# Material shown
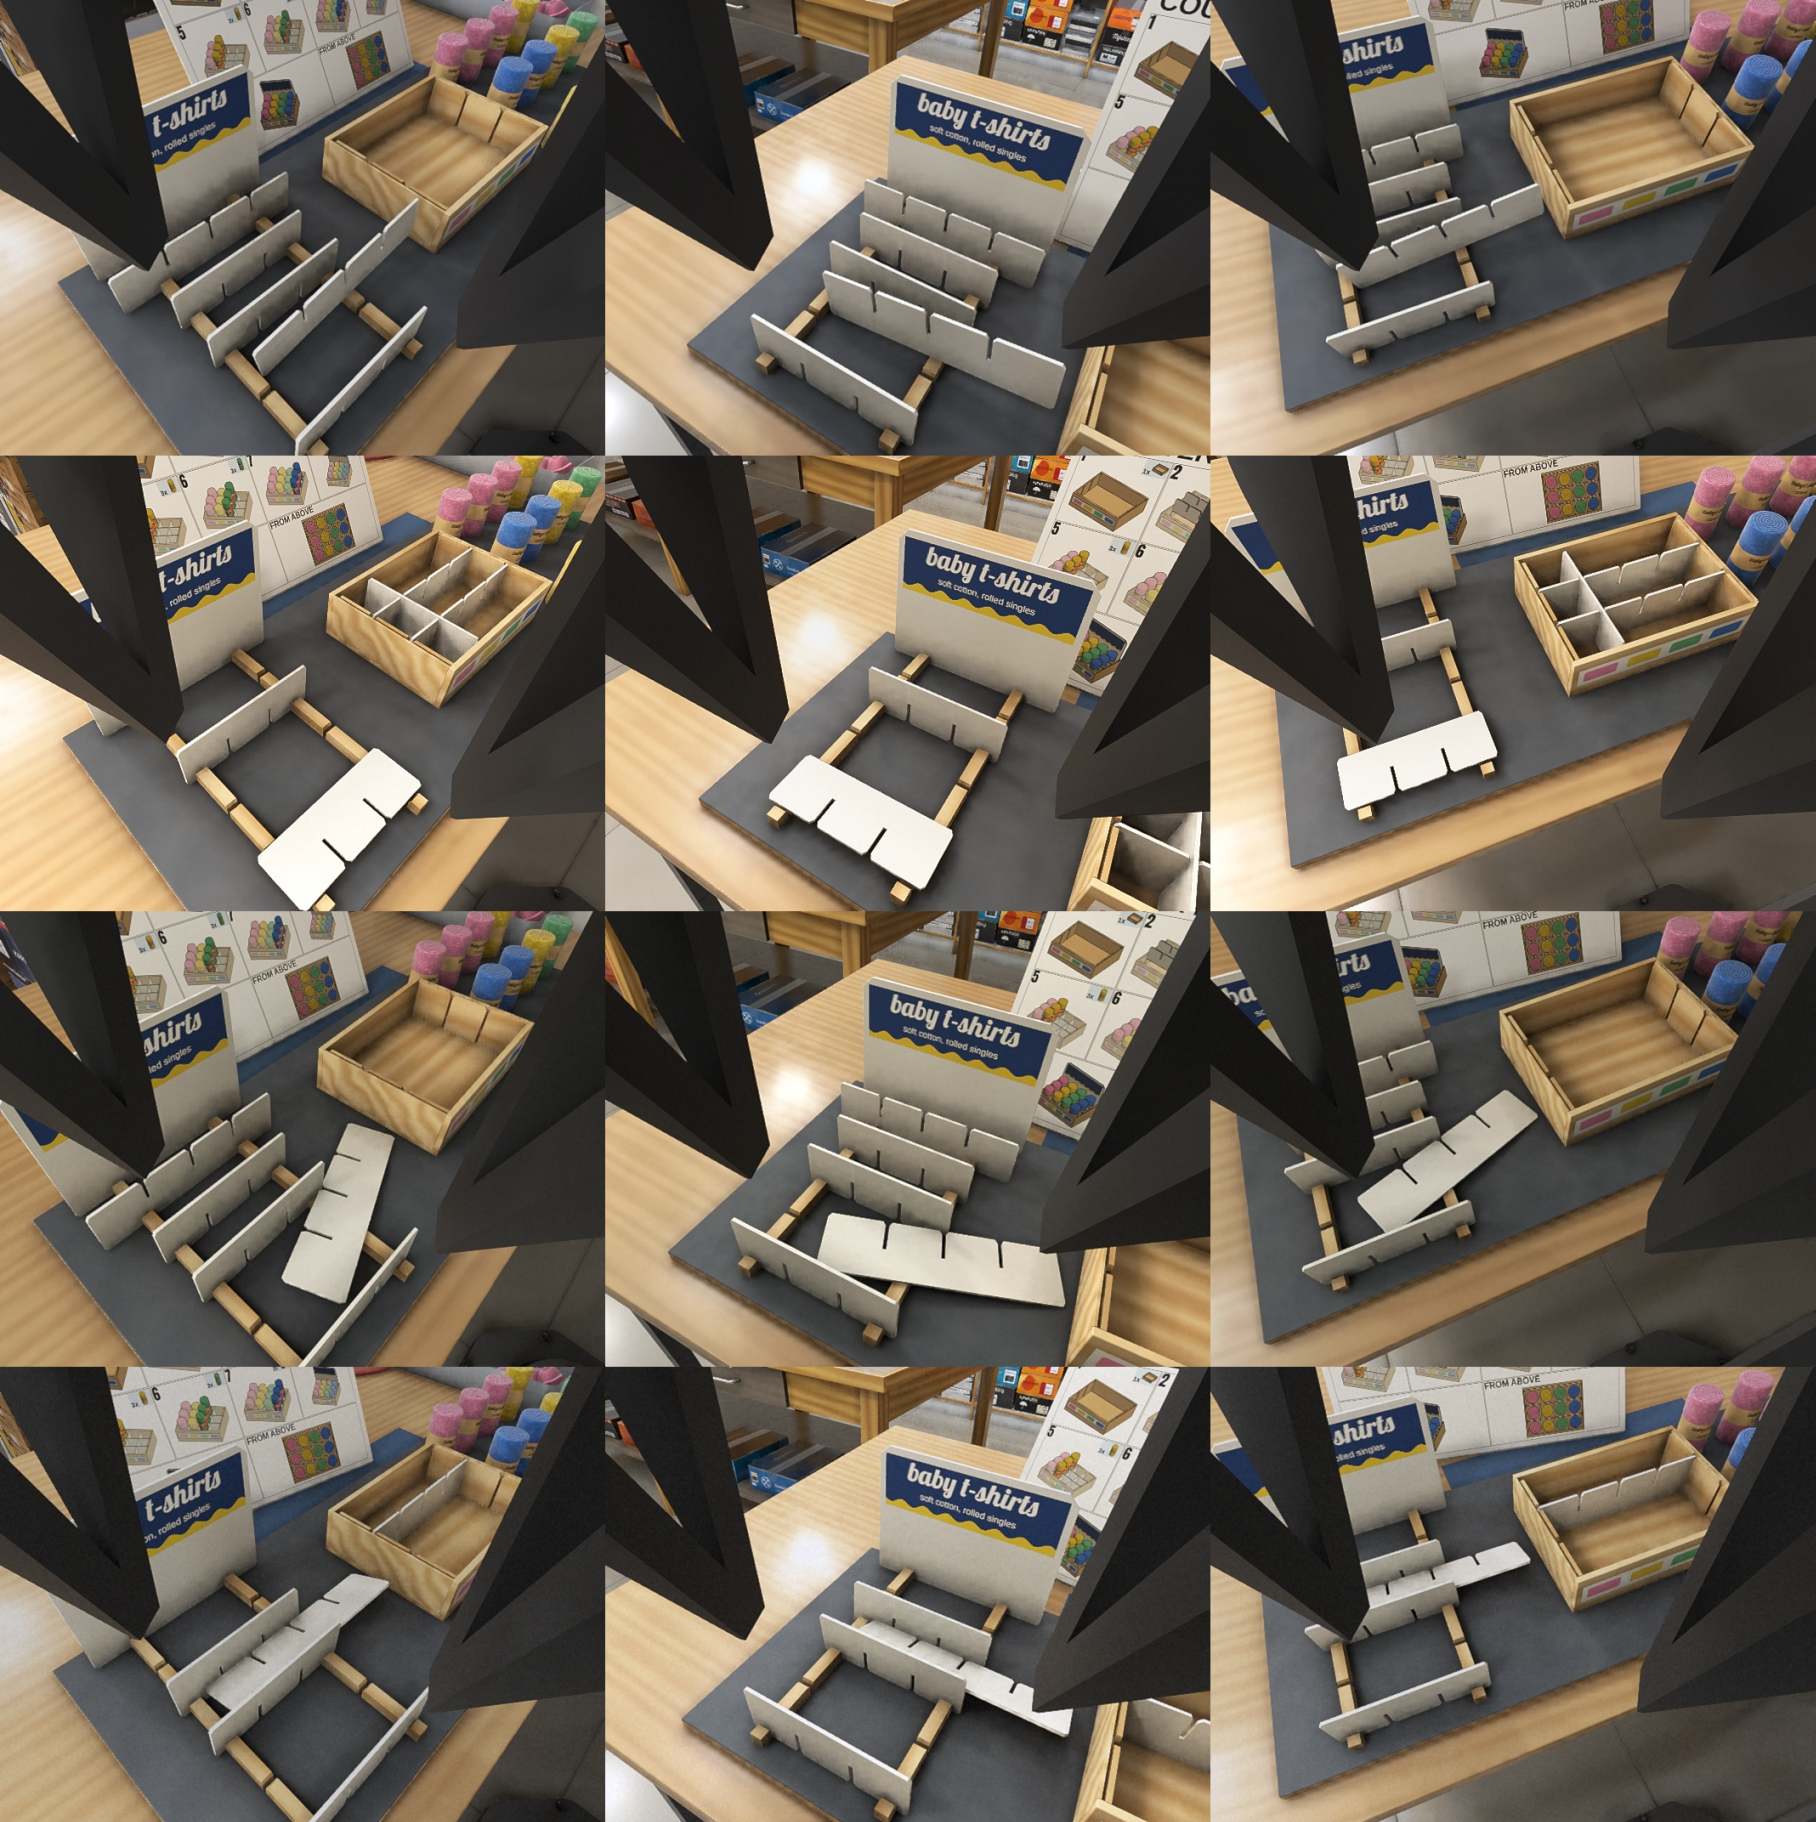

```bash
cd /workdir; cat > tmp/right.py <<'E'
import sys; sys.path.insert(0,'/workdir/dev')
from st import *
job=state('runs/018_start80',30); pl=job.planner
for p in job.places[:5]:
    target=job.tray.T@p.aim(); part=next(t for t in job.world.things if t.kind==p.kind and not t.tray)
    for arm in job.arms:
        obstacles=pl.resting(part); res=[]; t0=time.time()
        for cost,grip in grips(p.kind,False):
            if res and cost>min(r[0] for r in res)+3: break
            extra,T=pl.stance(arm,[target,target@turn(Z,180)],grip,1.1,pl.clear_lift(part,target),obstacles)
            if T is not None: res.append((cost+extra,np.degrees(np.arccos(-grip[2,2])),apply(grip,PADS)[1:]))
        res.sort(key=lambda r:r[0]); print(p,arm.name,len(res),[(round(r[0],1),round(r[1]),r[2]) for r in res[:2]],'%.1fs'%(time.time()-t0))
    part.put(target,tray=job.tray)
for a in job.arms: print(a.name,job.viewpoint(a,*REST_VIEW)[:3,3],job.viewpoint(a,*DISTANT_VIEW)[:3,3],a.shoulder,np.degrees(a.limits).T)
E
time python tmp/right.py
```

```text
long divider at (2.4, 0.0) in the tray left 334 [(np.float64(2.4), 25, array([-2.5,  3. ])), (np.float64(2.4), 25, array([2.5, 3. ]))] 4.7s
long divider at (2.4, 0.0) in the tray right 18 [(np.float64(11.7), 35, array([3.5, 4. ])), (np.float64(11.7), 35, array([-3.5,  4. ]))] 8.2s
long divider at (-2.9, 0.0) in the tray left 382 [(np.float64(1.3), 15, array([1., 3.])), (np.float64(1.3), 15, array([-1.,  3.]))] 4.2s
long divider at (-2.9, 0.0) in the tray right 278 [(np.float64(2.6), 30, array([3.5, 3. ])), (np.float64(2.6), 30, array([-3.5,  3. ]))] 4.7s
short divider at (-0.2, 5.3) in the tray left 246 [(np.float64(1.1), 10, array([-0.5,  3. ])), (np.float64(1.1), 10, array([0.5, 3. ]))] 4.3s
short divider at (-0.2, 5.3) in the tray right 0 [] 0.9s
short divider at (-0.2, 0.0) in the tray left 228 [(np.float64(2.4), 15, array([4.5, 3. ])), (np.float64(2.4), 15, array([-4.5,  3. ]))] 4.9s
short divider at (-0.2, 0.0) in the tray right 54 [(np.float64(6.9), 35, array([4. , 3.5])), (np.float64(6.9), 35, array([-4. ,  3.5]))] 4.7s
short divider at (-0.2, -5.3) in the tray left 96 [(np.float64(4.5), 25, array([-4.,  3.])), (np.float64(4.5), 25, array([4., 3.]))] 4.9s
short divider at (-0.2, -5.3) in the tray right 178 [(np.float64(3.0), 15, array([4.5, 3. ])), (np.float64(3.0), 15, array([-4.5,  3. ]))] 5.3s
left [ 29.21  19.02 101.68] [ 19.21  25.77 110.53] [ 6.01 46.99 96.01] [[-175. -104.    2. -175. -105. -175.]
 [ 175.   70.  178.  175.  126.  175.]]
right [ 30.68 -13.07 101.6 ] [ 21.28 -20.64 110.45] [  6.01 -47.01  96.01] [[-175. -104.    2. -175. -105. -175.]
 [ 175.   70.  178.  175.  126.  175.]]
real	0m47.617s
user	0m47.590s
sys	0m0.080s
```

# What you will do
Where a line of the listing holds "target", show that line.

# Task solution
    target=job.tray.T@p.aim(); part=next(t for t in job.world.things if t.kind==p.kind and not t.tray)
            extra,T=pl.stance(arm,[target,target@turn(Z,180)],grip,1.1,pl.clear_lift(part,target),obstacles)
    part.put(target,tray=job.tray)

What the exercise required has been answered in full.